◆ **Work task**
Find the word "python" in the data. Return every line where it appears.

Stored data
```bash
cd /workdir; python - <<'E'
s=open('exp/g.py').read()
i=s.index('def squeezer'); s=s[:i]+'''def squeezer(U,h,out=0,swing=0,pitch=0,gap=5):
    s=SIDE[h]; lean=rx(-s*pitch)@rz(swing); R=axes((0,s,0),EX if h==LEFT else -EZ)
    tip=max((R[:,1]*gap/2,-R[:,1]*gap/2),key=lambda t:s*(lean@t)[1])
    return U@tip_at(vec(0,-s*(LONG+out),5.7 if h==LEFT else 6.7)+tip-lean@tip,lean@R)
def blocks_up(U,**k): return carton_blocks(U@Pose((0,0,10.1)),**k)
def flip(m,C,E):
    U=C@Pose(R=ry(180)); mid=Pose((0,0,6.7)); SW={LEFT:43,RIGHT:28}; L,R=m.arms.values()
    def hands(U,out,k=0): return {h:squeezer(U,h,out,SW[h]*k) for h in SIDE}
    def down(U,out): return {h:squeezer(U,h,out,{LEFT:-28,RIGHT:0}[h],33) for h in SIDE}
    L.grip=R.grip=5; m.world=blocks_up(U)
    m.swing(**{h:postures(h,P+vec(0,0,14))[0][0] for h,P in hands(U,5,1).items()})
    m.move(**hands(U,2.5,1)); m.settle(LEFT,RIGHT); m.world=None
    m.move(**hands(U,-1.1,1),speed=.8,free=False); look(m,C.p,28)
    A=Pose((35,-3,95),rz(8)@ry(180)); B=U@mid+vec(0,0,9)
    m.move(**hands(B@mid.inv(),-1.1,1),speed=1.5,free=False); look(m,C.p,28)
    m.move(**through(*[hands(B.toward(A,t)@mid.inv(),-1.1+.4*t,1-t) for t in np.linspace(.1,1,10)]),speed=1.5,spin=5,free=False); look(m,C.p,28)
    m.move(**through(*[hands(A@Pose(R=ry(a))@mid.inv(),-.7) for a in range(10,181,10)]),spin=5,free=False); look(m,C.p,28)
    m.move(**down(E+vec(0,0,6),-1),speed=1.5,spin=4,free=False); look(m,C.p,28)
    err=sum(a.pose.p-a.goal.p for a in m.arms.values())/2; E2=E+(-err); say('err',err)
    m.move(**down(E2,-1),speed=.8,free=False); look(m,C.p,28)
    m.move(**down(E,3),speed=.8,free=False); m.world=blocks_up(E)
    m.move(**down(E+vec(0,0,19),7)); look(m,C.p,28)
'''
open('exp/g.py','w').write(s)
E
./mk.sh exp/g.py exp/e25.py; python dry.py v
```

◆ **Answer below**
cd /workdir; python - <<'E'
./mk.sh exp/g.py exp/e25.py; python dry.py v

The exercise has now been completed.